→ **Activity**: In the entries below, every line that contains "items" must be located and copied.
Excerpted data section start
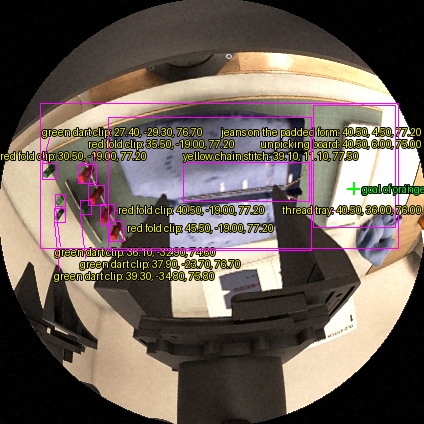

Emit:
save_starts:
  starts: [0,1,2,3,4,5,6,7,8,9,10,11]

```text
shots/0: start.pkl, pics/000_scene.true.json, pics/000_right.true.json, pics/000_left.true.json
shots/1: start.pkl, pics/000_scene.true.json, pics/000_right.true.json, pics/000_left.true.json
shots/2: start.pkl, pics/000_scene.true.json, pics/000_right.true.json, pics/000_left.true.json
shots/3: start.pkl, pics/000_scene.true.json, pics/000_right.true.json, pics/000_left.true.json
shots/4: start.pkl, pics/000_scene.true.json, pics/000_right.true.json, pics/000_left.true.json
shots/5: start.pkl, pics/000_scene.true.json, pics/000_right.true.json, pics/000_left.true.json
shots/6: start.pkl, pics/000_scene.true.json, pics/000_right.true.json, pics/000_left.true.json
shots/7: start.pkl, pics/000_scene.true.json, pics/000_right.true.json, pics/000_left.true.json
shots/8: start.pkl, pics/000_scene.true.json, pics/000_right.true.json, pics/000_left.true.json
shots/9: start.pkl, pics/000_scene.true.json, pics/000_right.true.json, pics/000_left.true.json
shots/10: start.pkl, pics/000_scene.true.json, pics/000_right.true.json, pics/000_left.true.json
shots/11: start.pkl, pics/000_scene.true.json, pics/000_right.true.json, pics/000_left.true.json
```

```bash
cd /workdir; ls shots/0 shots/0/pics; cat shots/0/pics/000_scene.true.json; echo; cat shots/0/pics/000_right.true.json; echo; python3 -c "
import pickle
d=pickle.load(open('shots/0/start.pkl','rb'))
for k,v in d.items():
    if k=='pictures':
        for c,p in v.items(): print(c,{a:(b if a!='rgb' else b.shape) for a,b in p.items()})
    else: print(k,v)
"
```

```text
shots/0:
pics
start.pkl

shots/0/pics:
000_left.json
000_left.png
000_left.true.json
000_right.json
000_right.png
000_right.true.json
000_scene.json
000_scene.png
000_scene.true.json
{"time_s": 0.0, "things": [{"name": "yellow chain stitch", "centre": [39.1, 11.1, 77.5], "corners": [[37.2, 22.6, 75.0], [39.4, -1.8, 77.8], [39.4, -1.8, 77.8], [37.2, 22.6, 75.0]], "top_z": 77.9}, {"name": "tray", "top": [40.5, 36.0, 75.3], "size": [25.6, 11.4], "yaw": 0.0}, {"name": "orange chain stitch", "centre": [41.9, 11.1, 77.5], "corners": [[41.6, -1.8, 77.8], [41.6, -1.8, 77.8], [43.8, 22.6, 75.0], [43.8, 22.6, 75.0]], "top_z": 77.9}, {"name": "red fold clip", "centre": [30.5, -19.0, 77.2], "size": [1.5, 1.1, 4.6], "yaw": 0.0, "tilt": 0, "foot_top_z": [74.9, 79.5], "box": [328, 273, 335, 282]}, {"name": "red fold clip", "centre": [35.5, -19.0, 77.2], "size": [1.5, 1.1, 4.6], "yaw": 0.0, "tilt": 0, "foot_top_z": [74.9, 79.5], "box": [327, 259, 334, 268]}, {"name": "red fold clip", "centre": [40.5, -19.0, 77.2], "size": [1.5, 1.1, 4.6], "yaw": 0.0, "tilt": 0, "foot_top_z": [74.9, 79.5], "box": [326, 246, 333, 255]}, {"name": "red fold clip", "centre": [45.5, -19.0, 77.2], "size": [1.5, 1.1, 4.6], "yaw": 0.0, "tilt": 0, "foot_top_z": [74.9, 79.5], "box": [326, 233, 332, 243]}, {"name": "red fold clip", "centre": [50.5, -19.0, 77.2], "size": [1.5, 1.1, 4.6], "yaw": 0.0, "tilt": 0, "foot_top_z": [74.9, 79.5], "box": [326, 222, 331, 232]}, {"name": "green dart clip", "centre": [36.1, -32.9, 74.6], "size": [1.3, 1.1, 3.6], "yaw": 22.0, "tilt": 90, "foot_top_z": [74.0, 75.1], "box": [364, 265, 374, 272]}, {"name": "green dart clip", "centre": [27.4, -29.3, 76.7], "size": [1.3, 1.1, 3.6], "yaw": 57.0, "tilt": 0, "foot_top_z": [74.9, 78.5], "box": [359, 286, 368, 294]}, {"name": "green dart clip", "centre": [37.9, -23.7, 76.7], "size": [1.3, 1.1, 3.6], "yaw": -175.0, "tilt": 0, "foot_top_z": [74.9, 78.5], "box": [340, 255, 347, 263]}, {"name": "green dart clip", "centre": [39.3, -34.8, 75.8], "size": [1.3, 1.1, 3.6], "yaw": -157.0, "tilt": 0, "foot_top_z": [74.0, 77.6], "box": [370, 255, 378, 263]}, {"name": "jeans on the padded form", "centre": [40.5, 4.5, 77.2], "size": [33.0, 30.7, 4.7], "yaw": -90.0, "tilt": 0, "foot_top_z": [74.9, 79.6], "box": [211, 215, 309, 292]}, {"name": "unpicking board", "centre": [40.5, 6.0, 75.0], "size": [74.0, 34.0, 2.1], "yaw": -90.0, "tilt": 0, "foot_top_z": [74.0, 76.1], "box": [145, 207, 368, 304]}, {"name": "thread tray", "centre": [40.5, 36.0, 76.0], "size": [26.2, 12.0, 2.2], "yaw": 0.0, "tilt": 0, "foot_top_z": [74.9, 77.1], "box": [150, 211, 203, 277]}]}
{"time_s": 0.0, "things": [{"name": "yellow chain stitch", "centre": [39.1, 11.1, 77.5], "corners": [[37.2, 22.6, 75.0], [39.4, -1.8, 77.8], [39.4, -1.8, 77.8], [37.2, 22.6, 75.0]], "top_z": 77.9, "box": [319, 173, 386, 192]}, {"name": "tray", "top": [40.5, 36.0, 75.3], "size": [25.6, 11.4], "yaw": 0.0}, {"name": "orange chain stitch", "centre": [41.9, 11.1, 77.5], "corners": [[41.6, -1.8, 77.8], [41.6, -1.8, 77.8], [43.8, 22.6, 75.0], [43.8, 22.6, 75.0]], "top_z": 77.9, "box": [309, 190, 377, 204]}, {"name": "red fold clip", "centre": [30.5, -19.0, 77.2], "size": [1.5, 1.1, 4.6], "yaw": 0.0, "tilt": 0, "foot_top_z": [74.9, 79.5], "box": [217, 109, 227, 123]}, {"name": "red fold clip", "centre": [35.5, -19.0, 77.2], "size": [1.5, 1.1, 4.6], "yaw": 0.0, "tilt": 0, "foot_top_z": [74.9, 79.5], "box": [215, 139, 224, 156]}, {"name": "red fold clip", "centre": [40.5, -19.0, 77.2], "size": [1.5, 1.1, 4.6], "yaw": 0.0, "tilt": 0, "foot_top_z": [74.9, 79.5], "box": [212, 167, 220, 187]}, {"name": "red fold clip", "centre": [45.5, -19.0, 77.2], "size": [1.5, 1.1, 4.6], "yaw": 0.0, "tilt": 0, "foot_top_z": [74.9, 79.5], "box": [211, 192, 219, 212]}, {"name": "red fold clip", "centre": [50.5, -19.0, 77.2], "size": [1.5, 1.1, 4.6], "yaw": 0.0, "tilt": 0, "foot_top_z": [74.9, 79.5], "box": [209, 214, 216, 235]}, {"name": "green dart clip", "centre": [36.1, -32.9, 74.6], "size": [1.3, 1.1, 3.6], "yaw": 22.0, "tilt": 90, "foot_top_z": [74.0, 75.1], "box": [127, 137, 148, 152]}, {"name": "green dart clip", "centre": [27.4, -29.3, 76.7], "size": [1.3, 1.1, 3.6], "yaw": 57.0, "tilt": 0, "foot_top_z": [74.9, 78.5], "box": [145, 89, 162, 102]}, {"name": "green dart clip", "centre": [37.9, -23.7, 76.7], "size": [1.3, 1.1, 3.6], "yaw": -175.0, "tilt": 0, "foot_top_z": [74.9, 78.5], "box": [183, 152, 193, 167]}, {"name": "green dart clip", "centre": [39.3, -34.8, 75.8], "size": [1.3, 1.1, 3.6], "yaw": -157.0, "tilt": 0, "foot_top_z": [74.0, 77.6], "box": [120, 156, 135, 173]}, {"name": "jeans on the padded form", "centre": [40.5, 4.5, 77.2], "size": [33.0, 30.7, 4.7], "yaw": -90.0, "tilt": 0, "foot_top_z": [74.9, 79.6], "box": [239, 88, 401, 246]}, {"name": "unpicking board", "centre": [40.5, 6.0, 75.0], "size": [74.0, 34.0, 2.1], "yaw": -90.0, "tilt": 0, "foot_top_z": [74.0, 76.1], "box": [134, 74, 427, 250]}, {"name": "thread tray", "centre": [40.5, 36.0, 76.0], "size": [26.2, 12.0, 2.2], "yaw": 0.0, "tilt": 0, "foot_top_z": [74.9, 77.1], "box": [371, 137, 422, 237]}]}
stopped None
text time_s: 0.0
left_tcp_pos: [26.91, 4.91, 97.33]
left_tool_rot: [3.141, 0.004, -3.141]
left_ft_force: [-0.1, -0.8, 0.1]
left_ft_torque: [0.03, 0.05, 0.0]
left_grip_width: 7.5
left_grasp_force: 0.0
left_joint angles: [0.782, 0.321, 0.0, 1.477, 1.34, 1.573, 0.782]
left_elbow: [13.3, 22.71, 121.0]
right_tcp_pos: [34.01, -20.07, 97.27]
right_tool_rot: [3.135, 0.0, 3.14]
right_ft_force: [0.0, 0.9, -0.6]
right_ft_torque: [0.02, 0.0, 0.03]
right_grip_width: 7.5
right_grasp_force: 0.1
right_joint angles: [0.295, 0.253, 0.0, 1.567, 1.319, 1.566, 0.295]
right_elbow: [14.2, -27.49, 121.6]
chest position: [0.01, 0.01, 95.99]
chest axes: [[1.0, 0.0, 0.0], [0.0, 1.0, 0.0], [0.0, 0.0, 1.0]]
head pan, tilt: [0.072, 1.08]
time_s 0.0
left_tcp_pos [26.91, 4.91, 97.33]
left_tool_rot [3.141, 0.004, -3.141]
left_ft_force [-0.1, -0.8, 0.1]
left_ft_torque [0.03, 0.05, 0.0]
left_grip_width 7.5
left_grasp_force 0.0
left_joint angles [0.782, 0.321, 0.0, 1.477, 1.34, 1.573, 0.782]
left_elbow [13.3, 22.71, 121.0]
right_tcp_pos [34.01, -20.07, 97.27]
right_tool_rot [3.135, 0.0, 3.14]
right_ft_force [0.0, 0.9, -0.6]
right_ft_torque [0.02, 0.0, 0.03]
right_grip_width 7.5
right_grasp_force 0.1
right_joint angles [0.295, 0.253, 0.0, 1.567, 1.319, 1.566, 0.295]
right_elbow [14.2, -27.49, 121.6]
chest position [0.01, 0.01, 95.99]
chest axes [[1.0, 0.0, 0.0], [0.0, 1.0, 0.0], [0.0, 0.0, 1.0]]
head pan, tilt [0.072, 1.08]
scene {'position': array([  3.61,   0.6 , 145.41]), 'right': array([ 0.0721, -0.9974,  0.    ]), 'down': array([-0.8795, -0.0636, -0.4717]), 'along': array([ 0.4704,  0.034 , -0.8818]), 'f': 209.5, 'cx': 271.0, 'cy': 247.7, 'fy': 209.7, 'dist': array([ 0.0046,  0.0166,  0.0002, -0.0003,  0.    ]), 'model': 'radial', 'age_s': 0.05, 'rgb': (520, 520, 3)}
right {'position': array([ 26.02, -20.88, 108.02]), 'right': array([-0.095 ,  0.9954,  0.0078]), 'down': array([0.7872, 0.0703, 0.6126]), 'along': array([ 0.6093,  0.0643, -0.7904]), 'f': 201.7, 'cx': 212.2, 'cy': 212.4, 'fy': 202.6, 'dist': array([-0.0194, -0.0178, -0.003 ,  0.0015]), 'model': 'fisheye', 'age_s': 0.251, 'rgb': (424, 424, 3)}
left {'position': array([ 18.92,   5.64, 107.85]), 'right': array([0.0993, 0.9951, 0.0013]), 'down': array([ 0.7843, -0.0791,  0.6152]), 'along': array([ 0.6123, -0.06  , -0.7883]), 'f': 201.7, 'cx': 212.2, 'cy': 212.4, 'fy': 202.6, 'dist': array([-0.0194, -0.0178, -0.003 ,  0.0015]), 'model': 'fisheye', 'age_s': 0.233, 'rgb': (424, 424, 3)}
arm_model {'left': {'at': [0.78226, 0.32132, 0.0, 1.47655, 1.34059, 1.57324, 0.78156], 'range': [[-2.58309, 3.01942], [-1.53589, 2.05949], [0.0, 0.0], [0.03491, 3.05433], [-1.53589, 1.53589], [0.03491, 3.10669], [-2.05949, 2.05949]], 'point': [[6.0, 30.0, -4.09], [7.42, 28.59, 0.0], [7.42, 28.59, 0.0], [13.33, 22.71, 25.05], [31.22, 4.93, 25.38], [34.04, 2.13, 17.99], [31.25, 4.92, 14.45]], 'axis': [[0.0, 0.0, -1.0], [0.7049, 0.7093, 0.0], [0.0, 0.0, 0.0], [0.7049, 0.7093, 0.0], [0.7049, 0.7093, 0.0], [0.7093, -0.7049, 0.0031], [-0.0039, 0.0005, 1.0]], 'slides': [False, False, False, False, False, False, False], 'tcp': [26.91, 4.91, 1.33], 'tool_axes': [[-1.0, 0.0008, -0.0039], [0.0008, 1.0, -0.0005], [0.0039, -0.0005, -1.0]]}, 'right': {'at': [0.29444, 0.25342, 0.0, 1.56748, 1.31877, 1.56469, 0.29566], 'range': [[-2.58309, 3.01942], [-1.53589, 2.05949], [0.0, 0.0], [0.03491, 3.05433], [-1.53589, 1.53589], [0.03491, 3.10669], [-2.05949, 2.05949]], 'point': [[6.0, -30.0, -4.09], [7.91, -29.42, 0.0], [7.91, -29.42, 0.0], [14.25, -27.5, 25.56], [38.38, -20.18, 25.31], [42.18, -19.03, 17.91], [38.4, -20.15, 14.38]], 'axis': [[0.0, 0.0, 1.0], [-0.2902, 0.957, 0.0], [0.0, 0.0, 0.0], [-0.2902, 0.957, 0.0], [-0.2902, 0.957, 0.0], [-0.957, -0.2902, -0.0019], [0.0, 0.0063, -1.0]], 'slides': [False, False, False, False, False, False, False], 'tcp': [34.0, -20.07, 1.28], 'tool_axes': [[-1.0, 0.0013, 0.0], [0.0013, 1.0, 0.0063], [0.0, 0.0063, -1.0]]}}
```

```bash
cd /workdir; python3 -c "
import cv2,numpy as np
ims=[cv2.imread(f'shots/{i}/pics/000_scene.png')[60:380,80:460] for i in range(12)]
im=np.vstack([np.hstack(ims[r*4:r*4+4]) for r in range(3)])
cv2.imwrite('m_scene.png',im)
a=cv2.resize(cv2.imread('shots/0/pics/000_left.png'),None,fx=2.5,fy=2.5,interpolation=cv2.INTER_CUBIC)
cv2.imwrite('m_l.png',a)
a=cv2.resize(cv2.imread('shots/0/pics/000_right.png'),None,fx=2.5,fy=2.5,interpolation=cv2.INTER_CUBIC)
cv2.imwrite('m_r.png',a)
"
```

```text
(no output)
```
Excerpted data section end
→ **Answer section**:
for k,v in d.items():
        for c,p in v.items(): print(c,{a:(b if a!='rgb' else b.shape) for a,b in p.items()})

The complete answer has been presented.